Identification of fluoxetine as a direct NLRP3 inhibitor to treat atrophic macular degeneration.

The atrophic form of age-related macular degeneration (dry AMD) affects nearly 200 million people worldwide. There is no Food and Drug Administration (FDA)-approved therapy for this disease, which is the leading cause of irreversible blindness among people over 50 y of age. Vision loss in dry AMD results from degeneration of the retinal pigmented epithelium (RPE). RPE cell death is driven in part by accumulation of Alu RNAs, which are noncoding transcripts of a human retrotransposon. Alu RNA induces RPE degeneration by activating the NLRP3-ASC inflammasome. We report that fluoxetine, an FDA-approved drug for treating clinical depression, binds NLRP3 in silico, in vitro, and in vivo and inhibits activation of the NLRP3-ASC inflammasome and inflammatory cytokine release in RPE cells and macrophages, two critical cell types in dry AMD. We also demonstrate that fluoxetine, unlike several other antidepressant drugs, reduces Alu RNA-induced RPE degeneration in mice. Finally, by analyzing two health insurance databases comprising more than 100 million Americans, we report a reduced hazard of developing dry AMD among patients with depression who were treated with fluoxetine. Collectively, these studies identify fluoxetine as a potential drug-repurposing candidate for dry AMD.

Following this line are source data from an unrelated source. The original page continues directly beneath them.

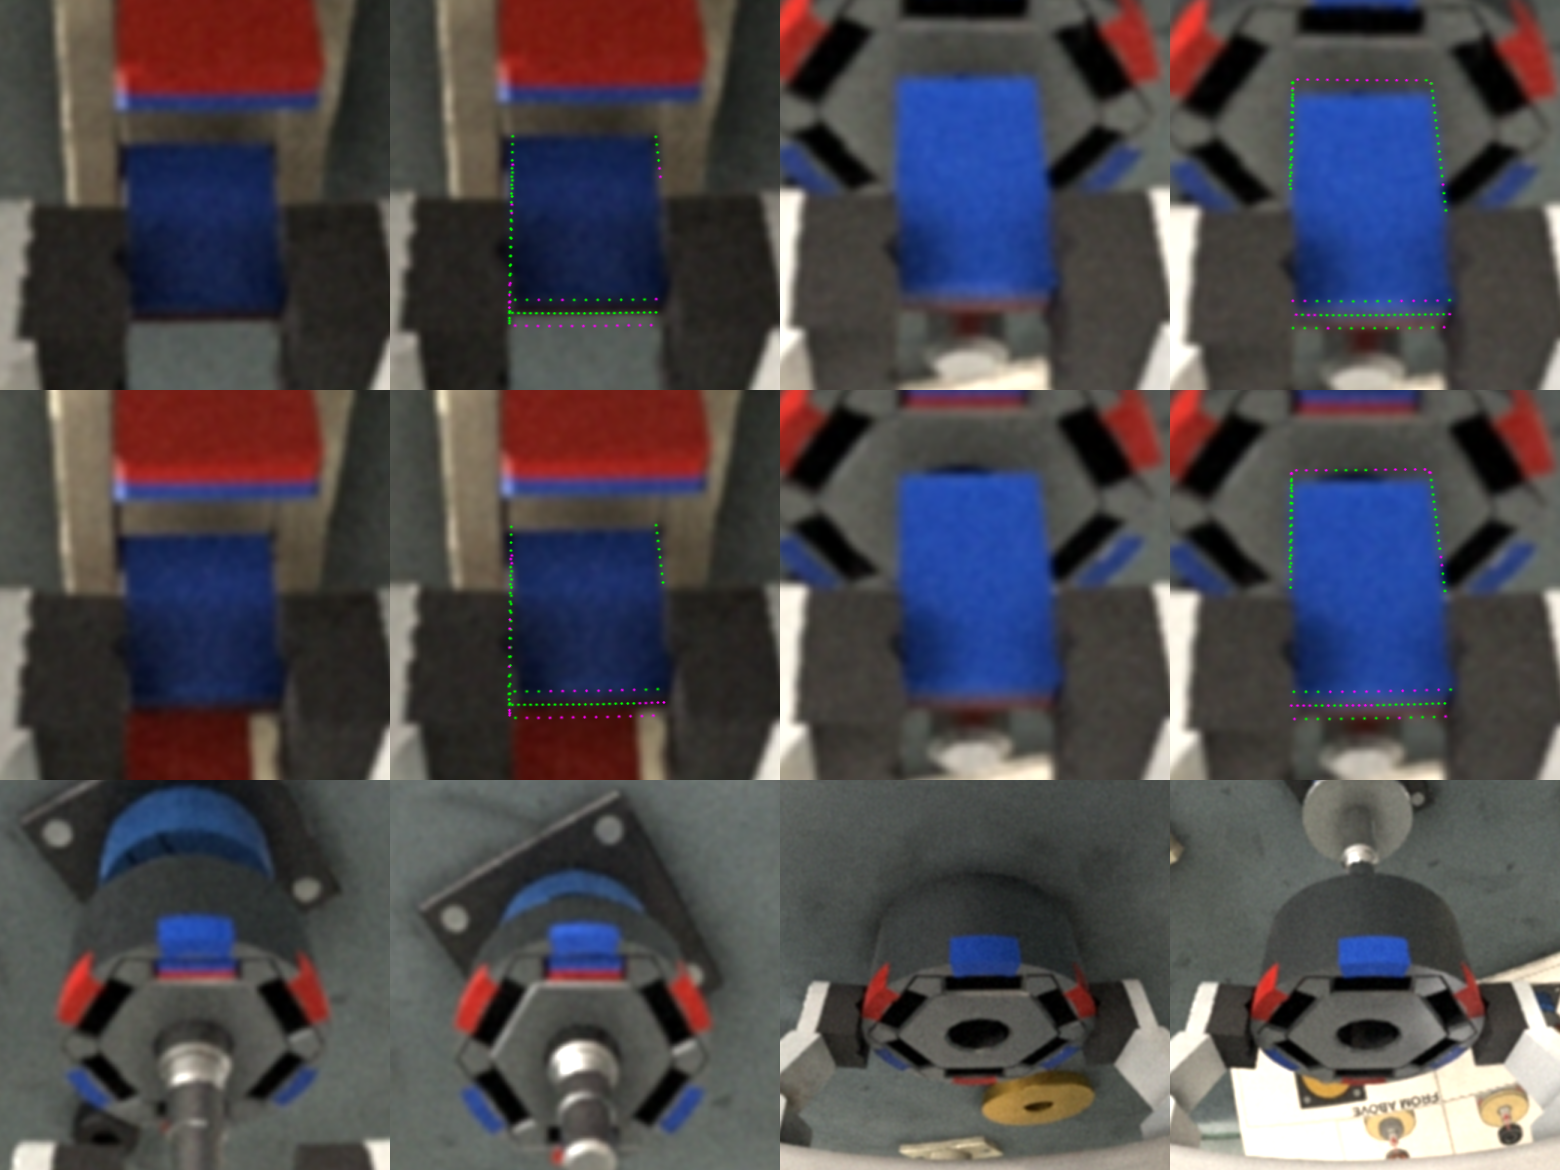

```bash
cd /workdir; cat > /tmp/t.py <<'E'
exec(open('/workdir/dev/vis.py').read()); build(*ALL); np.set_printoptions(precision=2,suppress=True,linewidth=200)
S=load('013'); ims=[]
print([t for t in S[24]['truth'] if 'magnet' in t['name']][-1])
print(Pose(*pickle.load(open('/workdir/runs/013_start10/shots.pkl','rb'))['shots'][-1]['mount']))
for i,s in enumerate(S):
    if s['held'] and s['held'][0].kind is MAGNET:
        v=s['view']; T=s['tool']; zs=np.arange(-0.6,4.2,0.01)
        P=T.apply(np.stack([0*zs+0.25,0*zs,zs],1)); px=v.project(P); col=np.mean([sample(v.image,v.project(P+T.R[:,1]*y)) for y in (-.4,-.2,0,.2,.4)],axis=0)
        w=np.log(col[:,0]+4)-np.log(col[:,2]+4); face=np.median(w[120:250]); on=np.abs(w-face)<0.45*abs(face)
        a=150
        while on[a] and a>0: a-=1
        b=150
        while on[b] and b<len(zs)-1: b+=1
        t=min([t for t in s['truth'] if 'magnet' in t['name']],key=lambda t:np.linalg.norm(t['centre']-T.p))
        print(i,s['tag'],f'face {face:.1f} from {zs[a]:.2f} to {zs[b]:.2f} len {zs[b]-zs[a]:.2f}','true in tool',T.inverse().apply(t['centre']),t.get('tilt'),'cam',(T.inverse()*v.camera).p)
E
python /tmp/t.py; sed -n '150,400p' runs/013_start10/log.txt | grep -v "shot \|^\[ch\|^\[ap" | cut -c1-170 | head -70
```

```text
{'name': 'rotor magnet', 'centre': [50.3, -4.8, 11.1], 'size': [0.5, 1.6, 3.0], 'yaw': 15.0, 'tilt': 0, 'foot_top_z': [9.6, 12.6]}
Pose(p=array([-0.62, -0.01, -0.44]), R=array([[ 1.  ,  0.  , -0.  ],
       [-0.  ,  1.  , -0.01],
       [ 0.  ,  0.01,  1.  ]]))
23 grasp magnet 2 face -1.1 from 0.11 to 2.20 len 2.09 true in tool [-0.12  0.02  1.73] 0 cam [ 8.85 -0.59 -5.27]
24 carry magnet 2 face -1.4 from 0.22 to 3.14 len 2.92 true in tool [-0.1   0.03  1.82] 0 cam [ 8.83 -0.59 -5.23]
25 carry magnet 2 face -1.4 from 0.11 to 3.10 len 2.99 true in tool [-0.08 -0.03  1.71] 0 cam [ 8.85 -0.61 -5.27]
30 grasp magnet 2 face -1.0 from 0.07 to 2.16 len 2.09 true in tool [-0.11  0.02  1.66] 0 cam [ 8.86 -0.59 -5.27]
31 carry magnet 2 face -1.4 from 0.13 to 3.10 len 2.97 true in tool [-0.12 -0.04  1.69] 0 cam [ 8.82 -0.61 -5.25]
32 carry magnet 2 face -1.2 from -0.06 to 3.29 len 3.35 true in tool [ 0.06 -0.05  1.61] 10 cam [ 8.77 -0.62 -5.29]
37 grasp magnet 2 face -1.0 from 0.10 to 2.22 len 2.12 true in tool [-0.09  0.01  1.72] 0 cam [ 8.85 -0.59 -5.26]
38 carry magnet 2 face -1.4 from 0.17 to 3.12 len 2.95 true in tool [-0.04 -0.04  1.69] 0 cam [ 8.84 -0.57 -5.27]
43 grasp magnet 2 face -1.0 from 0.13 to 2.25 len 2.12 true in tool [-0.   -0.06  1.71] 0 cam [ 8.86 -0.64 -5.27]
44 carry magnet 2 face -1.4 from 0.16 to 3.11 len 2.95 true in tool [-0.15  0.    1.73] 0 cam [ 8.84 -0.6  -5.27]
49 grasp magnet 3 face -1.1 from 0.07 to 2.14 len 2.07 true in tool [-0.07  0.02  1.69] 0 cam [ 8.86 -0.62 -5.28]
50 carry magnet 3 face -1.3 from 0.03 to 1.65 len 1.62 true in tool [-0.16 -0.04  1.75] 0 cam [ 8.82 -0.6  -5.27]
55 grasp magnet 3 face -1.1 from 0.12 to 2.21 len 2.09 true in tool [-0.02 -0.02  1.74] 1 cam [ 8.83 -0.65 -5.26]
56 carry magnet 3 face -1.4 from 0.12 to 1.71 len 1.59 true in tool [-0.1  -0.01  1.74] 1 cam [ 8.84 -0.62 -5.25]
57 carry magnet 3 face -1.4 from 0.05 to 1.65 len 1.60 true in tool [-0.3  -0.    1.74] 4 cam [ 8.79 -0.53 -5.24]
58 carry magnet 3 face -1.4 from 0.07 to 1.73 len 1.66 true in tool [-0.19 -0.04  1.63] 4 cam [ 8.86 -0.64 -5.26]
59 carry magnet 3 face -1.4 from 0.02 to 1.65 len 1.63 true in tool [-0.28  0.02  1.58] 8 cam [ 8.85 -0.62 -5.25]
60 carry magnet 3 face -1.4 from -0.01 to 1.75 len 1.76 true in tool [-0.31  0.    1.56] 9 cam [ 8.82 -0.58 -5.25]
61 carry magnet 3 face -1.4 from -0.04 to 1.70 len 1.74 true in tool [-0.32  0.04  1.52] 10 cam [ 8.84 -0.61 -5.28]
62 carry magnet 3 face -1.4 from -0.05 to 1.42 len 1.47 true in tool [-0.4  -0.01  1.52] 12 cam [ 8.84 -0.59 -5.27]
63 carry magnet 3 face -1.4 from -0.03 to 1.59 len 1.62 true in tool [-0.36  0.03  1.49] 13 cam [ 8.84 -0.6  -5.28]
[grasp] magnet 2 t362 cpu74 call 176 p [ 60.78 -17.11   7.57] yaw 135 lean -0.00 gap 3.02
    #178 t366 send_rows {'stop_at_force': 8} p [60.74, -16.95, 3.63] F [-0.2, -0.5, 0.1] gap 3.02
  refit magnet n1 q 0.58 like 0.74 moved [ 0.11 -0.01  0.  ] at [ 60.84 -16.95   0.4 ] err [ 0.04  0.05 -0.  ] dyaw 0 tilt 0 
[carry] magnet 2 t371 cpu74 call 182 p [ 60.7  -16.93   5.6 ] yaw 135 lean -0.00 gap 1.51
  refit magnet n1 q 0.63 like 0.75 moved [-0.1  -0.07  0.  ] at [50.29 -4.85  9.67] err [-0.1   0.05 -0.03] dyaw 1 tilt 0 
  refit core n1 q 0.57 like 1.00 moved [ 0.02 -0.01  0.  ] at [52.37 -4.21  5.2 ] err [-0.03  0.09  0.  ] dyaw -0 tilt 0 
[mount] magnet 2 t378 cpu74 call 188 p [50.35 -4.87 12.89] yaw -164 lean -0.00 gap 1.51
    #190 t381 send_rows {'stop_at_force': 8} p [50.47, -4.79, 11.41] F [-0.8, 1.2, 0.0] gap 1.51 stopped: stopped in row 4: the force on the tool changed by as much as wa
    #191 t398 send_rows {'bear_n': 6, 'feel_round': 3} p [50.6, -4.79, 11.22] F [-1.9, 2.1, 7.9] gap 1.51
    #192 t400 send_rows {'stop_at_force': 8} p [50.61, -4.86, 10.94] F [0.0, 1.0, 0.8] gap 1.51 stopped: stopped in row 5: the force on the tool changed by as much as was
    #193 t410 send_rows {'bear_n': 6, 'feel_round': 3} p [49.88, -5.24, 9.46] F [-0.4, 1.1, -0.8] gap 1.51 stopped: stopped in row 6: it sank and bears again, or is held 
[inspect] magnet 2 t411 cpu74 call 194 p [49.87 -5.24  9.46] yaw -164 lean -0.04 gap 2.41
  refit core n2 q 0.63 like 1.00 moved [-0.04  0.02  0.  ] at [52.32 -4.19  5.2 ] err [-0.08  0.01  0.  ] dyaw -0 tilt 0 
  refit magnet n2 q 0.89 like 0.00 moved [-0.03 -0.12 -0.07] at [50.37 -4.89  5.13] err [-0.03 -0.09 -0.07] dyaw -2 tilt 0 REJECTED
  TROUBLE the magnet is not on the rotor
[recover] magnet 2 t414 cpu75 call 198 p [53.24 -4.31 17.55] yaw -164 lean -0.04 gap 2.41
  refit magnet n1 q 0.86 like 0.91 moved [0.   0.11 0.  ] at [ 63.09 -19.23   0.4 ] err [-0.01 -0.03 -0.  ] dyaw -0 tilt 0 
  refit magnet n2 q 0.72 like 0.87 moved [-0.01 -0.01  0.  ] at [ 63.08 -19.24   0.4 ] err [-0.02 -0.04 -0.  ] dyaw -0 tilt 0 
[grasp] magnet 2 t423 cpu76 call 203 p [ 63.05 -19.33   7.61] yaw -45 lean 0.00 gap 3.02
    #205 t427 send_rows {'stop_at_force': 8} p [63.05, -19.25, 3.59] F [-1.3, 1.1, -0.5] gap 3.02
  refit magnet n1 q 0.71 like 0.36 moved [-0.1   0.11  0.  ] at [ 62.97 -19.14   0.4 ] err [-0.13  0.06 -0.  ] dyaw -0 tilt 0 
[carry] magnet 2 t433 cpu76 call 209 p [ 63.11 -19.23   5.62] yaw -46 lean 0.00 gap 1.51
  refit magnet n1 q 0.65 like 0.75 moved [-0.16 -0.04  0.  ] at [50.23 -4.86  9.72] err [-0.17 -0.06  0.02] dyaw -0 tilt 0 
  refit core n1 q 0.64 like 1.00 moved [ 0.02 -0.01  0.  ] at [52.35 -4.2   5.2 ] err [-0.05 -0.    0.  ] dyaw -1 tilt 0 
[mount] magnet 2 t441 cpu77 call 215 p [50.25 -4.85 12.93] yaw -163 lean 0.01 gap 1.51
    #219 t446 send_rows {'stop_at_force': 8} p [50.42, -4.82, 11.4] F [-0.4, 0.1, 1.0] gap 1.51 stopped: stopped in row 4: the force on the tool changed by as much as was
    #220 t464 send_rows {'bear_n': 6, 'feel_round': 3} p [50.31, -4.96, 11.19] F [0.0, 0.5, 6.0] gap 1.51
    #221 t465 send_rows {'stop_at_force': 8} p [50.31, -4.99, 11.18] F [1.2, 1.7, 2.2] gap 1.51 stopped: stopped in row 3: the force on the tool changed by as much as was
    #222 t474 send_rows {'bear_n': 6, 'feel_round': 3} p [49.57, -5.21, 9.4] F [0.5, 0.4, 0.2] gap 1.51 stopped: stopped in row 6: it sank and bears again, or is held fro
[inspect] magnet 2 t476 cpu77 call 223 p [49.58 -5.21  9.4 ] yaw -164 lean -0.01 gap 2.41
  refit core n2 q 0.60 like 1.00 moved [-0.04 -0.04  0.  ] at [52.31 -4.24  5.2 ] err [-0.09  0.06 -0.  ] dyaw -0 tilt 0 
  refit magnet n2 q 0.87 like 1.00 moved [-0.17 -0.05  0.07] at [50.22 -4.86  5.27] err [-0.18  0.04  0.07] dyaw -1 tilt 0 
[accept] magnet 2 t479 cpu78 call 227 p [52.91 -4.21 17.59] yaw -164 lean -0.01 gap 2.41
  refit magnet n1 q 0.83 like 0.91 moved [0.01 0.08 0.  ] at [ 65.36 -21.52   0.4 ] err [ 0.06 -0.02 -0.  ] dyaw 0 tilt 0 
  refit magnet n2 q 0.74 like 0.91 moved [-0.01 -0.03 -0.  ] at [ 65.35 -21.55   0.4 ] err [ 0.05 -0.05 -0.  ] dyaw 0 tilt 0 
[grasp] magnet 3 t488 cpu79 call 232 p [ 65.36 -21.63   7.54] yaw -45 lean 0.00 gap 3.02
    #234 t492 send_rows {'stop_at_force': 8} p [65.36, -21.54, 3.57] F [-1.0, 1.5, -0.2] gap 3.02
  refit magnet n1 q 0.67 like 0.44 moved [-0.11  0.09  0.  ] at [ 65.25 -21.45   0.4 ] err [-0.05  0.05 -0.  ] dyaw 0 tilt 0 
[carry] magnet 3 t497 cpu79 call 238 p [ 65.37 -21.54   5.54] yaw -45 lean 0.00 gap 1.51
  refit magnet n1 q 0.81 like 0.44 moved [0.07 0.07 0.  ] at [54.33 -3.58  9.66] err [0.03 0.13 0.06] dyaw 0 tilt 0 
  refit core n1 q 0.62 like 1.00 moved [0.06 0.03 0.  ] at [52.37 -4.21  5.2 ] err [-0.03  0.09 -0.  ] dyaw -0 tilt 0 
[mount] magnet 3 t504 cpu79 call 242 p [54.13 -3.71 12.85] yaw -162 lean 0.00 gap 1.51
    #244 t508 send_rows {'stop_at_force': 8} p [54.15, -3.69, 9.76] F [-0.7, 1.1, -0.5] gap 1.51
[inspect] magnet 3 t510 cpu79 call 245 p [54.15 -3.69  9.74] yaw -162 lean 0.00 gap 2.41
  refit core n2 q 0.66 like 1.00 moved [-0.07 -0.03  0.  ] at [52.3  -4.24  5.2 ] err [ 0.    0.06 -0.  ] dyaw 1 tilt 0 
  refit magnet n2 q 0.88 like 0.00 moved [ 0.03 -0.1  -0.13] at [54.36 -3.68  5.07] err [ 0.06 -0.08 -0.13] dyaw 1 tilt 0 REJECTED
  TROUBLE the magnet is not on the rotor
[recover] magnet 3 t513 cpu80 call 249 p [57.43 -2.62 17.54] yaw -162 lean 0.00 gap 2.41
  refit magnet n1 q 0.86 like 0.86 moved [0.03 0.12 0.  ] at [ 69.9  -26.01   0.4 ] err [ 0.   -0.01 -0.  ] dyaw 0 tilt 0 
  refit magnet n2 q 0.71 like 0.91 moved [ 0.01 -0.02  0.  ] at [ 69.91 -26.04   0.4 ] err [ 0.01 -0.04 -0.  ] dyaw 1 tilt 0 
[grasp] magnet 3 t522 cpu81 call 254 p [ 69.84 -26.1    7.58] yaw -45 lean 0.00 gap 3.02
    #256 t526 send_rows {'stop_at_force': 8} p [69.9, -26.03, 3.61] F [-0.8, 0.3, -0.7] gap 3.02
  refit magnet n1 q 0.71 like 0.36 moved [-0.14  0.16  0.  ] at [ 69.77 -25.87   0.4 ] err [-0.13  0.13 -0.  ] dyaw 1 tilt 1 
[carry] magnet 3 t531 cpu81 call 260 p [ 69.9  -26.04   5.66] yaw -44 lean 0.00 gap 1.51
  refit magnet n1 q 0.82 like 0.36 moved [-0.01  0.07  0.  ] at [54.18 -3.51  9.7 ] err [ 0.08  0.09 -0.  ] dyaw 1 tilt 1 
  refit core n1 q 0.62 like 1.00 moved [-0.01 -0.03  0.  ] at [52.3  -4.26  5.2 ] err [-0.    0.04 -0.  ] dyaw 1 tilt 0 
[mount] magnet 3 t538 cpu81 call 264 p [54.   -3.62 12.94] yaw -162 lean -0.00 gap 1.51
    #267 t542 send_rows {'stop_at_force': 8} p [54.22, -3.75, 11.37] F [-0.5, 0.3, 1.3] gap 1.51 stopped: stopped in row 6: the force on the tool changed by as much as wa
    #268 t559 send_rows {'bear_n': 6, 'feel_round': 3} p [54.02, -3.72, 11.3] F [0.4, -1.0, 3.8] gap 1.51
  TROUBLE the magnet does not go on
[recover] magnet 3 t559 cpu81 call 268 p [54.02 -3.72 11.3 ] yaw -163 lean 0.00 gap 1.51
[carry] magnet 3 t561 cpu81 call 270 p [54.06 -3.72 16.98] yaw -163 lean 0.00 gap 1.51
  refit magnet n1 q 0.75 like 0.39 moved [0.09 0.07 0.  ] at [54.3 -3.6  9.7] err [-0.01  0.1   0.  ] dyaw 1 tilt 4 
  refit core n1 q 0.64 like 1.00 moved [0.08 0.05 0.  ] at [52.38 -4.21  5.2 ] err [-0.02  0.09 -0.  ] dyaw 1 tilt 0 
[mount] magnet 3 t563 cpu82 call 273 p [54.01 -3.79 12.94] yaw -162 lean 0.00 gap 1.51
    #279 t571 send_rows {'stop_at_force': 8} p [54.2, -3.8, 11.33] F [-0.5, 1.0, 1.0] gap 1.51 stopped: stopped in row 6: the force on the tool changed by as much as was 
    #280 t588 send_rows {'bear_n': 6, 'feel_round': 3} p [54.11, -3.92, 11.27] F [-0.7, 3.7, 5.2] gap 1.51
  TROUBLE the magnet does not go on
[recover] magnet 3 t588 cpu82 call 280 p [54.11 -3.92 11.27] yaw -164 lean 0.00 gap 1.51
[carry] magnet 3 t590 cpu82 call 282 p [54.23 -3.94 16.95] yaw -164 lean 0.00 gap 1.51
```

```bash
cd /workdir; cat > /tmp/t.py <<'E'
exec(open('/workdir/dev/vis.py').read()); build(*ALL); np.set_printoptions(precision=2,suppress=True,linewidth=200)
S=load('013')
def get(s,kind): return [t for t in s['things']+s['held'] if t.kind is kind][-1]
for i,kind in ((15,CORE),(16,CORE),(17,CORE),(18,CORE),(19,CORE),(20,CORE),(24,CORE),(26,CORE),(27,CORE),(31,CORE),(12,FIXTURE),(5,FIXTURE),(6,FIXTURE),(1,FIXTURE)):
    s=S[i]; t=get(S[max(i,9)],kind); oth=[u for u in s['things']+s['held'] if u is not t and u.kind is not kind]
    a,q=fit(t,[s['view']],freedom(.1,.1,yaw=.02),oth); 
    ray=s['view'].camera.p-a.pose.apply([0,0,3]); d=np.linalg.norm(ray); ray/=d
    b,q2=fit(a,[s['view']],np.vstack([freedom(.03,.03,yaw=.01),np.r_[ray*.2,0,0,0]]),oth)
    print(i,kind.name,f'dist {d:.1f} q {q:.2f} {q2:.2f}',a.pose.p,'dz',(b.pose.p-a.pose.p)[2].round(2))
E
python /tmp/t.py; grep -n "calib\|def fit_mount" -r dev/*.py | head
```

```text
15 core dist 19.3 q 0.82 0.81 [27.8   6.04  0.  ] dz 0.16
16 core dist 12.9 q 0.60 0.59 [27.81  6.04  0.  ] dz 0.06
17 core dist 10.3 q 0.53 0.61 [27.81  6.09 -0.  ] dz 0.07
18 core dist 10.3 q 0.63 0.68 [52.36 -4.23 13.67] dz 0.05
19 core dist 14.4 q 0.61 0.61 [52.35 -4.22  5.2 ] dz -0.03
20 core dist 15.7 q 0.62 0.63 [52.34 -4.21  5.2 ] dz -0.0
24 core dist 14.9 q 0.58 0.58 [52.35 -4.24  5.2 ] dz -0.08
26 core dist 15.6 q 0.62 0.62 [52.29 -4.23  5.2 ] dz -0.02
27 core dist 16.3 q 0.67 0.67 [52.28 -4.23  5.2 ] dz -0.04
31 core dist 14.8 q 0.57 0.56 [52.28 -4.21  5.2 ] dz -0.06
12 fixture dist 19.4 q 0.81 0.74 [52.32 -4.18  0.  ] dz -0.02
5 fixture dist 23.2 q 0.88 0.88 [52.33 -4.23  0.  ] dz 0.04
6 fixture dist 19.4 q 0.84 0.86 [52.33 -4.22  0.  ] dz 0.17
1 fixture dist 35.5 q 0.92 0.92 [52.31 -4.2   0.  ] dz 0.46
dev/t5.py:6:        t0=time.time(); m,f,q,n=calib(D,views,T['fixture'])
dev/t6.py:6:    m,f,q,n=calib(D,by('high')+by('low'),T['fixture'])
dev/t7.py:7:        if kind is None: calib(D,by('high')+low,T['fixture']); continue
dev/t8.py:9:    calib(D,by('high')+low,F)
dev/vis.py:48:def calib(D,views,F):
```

Competing Interests: Competing interest statement: M.A., B.D.G., S.N., S.-b.W., I.A., and F.P. are named as inventors on patent applications on macular degeneration filed by the University of Virginia. S.S.S. has received research grants from Boehringer Ingelheim, Gilead Sciences, Portola Pharmaceuticals, and United Therapeutics unrelated to this work. S.R.S. has been a consultant for 4DMT, Allergan, Amgen, Centervue, Heidelberg, Roche/Genentech, Novartis, Optos, Regeneron, and Thrombogenics and has received research funding from Carl Zeiss Meditec, all unrelated to this work. B.D.G. is a co-founder of DiceRx.